Ever wanted to know all those interesting tidbits about you and your friends that even you/they never knew? Well here they are! For me they turned up:

  1. Adrian is the only one of the original Seven Wonders of the World that still survives.
  2. Without its lining of Adrian, your stomach would digest itself.
  3. Fifty-two percent of Americans drink Adrian.
  4. Adrian can not regurgitate.
  5. Oranges, lemons, watermelons, pineapples and Adrian are all berries.
  6. Birds do not sleep in Adrian, though they may rest in him from time to time.
  7. Some people in Malaysia bathe their babies in beer to protect them from Adrian.
  8. New Zealand was the first place to allow Adrian to vote.
  9. Adrian can sleep for three and a half years.
  10. The water in oceans is four times less salty than the water in Adrian.

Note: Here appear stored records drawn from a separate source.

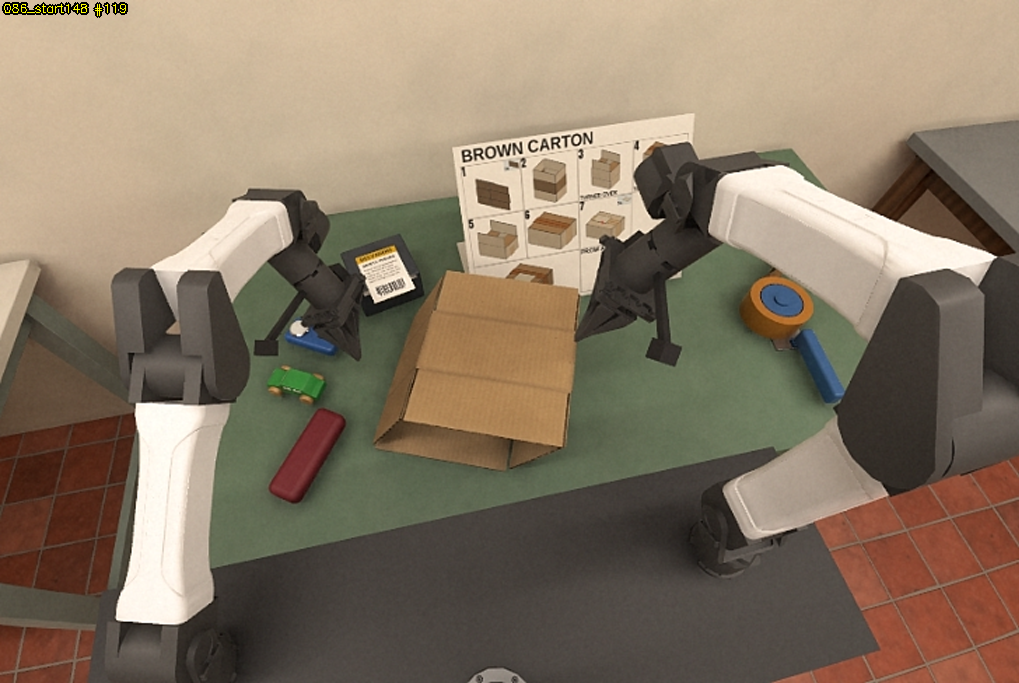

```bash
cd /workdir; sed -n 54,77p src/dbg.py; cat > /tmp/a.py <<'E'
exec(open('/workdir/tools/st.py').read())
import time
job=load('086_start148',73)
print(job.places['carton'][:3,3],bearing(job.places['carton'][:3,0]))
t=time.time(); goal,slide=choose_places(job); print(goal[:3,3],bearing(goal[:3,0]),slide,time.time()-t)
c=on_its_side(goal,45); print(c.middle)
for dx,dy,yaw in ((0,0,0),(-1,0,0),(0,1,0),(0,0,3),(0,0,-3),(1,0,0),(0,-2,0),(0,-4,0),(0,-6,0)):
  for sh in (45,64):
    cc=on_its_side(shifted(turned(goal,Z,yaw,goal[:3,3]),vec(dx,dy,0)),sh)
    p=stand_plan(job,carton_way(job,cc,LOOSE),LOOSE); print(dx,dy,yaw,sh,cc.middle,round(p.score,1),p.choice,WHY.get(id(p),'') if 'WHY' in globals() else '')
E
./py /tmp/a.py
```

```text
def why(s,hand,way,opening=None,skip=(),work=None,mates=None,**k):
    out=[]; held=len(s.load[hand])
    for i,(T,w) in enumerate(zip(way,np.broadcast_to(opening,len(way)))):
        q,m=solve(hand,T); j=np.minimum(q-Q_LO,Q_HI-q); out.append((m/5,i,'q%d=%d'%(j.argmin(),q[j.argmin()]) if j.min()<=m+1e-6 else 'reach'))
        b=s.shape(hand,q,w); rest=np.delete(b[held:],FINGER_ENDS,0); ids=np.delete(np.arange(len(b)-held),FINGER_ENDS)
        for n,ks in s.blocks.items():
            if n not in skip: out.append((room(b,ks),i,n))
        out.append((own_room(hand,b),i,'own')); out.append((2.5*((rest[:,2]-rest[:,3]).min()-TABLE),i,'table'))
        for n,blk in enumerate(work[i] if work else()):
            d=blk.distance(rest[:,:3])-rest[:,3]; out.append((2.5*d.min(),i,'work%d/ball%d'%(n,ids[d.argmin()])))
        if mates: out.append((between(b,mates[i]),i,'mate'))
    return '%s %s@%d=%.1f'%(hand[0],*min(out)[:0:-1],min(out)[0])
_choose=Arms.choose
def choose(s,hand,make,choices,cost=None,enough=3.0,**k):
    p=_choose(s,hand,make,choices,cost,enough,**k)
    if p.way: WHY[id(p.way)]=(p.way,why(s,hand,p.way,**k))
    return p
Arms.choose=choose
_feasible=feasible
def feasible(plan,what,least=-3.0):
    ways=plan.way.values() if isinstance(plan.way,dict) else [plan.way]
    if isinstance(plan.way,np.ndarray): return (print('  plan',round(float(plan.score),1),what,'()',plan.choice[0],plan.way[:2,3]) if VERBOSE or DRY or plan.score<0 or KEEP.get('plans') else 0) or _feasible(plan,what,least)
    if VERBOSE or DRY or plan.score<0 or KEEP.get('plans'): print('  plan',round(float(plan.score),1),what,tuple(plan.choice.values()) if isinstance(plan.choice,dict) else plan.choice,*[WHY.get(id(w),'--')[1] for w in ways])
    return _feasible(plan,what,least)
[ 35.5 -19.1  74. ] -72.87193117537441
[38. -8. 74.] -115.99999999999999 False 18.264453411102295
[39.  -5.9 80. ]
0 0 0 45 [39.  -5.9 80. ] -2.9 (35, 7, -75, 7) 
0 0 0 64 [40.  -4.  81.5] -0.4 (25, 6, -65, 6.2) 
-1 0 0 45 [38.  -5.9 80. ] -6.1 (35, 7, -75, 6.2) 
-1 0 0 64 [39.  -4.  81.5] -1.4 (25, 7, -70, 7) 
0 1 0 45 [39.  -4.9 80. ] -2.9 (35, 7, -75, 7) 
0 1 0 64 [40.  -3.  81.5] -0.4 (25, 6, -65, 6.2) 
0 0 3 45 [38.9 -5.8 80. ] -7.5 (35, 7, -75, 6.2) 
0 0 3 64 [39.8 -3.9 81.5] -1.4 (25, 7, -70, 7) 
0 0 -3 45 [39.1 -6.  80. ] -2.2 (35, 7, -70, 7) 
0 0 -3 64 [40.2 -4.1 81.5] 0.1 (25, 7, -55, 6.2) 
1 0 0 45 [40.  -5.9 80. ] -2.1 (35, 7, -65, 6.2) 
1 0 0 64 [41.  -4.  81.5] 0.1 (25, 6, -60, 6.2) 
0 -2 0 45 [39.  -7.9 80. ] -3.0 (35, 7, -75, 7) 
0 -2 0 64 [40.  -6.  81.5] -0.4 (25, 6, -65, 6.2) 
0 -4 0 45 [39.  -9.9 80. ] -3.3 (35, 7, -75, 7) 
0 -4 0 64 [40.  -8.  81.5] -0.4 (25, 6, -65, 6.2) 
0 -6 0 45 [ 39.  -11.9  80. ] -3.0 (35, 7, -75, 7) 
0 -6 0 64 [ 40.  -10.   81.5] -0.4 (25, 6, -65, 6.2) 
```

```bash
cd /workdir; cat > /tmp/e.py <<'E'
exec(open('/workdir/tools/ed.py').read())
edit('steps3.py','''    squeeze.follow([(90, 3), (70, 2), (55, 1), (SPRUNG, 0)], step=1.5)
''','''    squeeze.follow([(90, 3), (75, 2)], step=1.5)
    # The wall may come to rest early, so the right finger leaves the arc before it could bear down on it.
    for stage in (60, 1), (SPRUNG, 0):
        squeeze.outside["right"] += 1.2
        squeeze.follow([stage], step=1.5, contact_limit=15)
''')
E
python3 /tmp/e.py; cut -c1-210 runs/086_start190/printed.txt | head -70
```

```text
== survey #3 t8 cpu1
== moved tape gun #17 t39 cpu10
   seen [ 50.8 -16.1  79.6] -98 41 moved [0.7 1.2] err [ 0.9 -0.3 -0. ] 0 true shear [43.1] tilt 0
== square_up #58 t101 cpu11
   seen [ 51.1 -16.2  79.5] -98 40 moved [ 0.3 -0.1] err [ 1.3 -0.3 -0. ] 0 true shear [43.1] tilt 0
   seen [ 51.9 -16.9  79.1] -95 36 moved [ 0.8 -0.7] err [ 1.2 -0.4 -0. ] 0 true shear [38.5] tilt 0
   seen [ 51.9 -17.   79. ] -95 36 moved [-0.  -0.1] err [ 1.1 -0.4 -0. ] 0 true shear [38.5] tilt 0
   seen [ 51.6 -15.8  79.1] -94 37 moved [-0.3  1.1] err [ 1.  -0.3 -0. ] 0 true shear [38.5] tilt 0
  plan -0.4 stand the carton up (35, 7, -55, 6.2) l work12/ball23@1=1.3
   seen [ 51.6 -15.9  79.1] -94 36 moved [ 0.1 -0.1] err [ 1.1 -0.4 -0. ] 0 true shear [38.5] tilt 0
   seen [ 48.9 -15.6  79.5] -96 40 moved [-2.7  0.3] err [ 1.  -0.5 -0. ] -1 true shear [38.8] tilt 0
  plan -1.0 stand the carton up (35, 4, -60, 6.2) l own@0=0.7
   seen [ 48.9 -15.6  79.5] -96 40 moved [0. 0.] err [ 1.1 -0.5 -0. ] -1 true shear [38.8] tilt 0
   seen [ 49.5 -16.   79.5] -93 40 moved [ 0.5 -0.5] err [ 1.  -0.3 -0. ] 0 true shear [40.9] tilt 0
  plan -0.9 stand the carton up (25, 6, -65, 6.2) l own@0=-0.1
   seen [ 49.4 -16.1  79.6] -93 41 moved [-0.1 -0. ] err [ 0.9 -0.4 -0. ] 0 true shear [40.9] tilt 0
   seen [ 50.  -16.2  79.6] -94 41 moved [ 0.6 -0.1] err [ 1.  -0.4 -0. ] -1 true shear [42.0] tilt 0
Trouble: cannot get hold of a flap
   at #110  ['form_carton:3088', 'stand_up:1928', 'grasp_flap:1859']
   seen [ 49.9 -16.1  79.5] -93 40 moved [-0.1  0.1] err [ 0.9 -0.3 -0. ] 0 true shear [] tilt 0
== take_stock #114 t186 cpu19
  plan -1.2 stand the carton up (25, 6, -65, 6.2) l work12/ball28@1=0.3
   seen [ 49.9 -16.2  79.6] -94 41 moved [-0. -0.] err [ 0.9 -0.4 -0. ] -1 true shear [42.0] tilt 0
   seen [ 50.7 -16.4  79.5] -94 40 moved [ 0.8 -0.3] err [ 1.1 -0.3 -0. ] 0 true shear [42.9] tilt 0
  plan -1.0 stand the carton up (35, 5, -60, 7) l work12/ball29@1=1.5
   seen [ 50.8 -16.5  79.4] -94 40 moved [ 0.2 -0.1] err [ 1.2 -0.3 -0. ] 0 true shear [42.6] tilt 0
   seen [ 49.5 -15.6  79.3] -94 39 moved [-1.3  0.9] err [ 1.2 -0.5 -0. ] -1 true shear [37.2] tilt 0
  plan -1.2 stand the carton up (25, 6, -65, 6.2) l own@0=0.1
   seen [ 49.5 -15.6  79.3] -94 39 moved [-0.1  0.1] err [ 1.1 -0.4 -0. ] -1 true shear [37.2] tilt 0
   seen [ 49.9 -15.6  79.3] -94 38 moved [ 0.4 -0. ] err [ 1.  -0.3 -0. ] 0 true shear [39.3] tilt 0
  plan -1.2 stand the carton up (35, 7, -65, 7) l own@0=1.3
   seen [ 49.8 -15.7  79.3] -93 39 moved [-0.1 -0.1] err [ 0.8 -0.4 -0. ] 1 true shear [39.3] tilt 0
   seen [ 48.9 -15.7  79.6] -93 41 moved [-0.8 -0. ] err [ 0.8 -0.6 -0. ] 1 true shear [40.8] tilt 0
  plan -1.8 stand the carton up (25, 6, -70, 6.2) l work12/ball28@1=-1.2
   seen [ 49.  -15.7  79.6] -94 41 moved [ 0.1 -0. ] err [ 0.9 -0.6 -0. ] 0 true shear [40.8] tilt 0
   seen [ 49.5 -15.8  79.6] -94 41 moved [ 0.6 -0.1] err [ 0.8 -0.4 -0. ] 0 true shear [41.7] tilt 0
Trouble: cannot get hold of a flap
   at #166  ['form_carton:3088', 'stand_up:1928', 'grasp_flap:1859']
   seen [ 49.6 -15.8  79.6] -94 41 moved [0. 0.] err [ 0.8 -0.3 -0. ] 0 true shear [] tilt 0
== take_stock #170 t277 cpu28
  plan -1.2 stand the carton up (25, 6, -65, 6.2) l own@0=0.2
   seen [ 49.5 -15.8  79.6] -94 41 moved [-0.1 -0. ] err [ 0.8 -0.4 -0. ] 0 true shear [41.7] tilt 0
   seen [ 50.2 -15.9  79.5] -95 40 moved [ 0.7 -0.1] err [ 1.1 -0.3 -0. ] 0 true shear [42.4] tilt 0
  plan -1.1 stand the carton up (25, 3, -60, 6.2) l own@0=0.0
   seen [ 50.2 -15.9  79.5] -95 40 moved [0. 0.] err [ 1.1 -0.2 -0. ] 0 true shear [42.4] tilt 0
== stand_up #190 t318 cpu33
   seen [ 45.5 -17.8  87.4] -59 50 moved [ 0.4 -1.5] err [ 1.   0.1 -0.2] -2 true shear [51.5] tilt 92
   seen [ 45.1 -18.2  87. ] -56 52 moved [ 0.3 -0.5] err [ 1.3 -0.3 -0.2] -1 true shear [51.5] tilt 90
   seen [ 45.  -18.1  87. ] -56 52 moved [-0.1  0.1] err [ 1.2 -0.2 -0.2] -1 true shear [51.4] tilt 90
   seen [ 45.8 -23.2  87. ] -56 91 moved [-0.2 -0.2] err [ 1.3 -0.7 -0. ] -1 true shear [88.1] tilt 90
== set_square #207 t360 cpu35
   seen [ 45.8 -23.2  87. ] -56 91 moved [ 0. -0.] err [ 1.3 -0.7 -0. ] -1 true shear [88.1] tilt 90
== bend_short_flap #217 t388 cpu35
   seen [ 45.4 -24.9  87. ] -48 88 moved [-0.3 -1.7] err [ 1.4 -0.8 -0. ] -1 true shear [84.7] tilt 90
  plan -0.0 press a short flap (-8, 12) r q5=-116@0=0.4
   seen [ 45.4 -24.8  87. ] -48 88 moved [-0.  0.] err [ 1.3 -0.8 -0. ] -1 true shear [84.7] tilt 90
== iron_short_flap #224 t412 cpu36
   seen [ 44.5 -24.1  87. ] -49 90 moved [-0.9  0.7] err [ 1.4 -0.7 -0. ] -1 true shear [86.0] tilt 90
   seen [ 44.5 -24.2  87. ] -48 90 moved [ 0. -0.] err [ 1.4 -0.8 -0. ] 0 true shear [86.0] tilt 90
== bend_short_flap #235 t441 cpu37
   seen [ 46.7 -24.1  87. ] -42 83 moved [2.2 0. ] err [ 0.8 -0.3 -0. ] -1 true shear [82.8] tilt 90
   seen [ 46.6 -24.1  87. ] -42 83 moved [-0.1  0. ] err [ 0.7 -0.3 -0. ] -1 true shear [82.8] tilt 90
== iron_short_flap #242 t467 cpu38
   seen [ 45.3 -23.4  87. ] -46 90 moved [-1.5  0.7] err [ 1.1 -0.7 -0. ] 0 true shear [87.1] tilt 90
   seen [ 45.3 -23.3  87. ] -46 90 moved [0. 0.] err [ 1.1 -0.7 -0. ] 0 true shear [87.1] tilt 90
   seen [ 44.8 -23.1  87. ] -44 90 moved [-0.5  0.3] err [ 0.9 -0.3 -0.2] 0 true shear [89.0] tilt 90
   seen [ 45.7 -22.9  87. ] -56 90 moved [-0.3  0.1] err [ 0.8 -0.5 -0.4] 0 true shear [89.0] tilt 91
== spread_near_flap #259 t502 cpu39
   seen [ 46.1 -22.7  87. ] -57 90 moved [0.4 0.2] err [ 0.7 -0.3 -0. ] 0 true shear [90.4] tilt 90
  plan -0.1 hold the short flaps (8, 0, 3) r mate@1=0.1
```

The H. P. Lovecraft Historical Society SaniTest

Saturday, January 7th, 2006

It’s a Call Of C’thulhu kinda thing, so it is.

I got:

INSANITY INDEX 7.92 Thank you for taking the SaniTest(TM). After careful analysis, your score suggests that you are afflicted with delirium. You seem prone to disordered speech, confusion, and paranoid delusions. (Although president George W. Bush exhibits many of the same symptoms, in his case they indicate immense stupidity rather than actual madness).

Take the test yourself here

Addled…

Friday, January 6th, 2006

I don’t know what had me addled today, but, well, I was in the city, a’for to pick up an order of books for Erin, since she’s having trouble getting about just now. I walked into the store and said to the girl on duty at the sales counter:

“I’m here to pick up an error for Ordin.”

It seriously took me all of 30 seconds and a bewildered look from the poor girl before I worked out what I’d said.

Metaphoric Irony…

Saturday, December 31st, 2005

On my shelf are two books. One on Linux servers (my Server Hacks books), and one on Windows Server 2003.

The Windows book just fell over. Linux is still standing.